All posts by Enar Clarke

CAPSULE: FRESH KILL (1994)

DIRECTED BY: Shu Lea Cheang

FEATURING: Sarita Choudhury, Erin McMurtry, Abraham Lim, Jose Zuniga

PLOT: When their daughter disappears after developing green-glowing hands, her moms begin to suspect a mega-corporation involved in a tainted cat food scandal.

COMMENTS: Claire and Shareen are just trying to get by. Shareen works as a trash picker. Claire waits tables at a trendy sushi joint called “Naga Saki,” whose only perk is the free sushi she brings home to their daughter. Honey, one of those unusual four year olds who prefers raw fish and wasabi to mac n’ cheese, can’t get enough of Naga Saki’s specialty roll, “kissing fish,” a variety with obscenely red lips. When the little girl starts intermittently glowing green—a phenomenon her mothers never directly witness—they take her to various specialists. A pediatrician, a child psychologist, and a fortune-teller all fail to figure out the cause of the “green.” Honey then mysteriously vanishes, as stories about glowing cats begin to take over the news.Fresh Kill innovatively conveys its central mystery through endless streams of information. News reports, radio broadcasts, snippets from talk shows, and commercials regularly interrupt the narrative, adding clues to the overarching plot.

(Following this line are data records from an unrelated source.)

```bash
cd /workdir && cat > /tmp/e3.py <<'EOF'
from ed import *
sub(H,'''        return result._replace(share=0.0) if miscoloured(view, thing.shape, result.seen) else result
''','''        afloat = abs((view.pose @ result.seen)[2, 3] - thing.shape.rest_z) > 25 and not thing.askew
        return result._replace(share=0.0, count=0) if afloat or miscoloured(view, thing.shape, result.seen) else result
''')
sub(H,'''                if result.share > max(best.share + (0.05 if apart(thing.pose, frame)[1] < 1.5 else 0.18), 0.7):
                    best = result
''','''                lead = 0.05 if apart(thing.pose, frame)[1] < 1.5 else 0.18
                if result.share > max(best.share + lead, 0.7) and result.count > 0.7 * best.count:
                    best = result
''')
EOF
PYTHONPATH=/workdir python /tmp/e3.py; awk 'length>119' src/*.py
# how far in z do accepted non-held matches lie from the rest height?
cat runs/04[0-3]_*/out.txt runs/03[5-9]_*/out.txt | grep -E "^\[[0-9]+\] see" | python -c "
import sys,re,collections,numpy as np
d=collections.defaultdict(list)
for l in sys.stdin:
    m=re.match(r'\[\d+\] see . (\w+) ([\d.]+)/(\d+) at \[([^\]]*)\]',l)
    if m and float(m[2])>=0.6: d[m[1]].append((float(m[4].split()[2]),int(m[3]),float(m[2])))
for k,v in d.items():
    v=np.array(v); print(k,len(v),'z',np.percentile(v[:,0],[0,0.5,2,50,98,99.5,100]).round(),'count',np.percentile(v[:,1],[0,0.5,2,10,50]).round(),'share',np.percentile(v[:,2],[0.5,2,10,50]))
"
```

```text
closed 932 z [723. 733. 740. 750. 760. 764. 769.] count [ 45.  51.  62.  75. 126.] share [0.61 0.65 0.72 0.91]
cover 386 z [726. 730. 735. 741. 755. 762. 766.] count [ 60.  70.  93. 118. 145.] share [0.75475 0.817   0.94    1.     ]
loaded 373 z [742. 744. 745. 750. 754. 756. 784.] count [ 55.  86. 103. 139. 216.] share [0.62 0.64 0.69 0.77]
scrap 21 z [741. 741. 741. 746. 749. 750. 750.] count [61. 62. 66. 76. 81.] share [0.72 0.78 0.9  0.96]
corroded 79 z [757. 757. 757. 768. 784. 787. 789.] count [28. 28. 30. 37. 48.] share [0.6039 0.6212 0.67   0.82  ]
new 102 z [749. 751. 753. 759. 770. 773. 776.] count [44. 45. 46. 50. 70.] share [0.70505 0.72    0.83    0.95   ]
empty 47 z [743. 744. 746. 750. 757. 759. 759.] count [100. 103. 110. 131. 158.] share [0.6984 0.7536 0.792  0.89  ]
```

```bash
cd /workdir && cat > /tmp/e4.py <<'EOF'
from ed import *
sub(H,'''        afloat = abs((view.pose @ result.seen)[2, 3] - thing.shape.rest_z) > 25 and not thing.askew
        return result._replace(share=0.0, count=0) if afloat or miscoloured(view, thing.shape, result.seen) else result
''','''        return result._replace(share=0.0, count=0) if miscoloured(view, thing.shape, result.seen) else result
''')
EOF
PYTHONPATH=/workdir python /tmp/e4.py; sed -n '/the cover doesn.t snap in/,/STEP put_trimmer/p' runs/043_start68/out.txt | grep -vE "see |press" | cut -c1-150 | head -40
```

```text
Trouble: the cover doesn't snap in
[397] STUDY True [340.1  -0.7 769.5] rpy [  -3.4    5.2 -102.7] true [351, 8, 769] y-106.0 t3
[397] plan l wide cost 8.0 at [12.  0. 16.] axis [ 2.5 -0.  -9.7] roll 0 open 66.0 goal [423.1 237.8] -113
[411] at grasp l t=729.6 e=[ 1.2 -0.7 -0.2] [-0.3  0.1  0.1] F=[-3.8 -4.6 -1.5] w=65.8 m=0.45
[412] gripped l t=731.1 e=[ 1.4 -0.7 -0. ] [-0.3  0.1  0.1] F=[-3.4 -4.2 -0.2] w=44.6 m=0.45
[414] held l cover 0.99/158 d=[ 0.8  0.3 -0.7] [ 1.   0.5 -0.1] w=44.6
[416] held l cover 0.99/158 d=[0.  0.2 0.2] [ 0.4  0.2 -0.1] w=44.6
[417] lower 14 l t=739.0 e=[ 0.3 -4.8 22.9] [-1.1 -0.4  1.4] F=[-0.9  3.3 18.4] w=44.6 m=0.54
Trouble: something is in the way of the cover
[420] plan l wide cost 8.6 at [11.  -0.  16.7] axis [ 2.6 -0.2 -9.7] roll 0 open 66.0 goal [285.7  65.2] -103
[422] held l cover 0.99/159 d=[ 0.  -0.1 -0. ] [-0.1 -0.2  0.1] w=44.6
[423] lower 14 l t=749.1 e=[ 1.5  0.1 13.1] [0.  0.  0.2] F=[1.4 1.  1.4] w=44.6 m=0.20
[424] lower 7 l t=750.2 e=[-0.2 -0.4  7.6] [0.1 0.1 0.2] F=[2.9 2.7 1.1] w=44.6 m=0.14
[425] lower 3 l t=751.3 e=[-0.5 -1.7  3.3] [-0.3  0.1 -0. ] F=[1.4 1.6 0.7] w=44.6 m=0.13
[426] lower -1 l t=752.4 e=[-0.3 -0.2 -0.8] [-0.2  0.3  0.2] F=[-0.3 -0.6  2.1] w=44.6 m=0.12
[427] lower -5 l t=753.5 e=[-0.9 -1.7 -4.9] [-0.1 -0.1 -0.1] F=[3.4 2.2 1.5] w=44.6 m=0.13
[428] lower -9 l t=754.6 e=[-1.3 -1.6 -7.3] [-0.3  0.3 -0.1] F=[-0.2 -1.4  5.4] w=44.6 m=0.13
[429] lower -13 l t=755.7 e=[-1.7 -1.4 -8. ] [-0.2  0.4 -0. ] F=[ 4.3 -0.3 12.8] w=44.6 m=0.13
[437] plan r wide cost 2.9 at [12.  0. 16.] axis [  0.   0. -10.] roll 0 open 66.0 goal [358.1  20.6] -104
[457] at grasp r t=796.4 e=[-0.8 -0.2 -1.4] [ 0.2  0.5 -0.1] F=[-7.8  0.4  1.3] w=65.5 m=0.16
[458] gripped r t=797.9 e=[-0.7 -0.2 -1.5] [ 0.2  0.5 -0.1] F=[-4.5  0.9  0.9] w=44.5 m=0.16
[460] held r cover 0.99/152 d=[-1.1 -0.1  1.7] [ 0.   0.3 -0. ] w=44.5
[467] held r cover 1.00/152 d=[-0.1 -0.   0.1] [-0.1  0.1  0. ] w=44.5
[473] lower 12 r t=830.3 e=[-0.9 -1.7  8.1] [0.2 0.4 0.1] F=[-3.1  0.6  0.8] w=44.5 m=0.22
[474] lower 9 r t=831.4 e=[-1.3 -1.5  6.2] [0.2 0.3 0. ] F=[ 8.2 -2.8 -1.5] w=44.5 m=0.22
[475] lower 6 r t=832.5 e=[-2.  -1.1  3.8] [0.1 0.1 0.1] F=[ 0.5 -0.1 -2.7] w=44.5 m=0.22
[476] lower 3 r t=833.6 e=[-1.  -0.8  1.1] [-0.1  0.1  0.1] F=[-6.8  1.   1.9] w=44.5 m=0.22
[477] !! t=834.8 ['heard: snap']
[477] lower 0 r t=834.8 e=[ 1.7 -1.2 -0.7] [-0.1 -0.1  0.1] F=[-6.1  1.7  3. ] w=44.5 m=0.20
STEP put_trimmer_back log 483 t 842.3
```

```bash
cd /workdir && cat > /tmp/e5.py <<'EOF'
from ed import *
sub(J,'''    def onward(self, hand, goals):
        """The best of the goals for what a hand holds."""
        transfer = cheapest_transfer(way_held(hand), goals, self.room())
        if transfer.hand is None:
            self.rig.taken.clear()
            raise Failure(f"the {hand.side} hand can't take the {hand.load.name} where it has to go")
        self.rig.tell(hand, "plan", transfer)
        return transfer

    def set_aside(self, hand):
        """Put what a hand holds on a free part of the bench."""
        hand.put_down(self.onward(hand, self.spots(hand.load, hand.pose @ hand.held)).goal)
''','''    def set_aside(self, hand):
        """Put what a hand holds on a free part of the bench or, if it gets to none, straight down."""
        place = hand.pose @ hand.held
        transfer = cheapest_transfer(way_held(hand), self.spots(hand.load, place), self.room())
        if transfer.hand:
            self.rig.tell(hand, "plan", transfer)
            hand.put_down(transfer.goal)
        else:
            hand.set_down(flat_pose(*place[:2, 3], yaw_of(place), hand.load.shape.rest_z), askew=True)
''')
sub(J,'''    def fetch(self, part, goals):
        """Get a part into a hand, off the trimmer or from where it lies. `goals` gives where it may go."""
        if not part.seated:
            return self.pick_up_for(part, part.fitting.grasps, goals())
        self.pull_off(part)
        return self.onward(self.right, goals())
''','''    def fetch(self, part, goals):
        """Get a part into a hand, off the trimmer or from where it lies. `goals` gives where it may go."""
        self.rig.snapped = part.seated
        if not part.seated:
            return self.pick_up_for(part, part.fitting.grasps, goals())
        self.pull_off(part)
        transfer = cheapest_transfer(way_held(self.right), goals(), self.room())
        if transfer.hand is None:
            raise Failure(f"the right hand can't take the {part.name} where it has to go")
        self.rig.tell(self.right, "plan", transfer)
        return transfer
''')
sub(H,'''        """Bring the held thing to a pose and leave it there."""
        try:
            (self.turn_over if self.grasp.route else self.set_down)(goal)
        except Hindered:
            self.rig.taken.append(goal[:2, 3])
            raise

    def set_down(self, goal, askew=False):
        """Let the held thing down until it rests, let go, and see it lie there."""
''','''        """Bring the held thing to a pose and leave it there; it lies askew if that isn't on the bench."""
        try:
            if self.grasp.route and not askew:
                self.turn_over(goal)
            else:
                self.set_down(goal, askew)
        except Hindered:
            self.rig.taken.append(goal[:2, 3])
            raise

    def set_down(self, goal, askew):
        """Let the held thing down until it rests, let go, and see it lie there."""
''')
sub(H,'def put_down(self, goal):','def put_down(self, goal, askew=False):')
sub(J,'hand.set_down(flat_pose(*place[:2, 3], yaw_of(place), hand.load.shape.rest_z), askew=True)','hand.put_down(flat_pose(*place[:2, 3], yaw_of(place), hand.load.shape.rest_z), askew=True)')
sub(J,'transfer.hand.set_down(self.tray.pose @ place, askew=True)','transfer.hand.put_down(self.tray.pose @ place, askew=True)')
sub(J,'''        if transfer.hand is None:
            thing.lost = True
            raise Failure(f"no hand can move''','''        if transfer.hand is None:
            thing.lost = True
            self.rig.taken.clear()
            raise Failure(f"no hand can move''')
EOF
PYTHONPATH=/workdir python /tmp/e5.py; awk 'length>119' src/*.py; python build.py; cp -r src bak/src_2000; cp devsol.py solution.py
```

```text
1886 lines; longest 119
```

Accounts of the real-life debacle with the infamous garbage barge alternate with fictional news items, like the corporate takeover of a major television news station by “GX,” a conglomerate that over the course of the film also buys up pet food products. The GX slogan, “because ‘We Care’” ominously repeats amid stories of a stray hydrogen bomb “harmlessly” dissolving in the ocean and a recall of GX’s recently acquired cat food brand.

Along with the many communication technologies on display—from televisions, to radios, to Web 1.0—the diverse cast speak a variety of languages, often code-switching in the middle of a sentence. Despite an unconventional makeup, family remains the anchor of the narrative, even as it spins off into various directions. While searching for Honey, Claire and Shareen interact with the residents of a neighborhood homeless enclave, their friends, and their own difficult parents. Claire’s mother is the diva-like talk show host of a program on public access who refers to Shareen as “Shirley.” Shareen’s father is a retired cop whose wife left him because he could never be off-duty, and who hasn’t caught on that his daughter isn’t straight. Supporting characters represent such various voices as the queer community, Wall Street, the homeless, computer hackers, immigrants, and environmental activists, contributing to the channel-surfing aesthetic.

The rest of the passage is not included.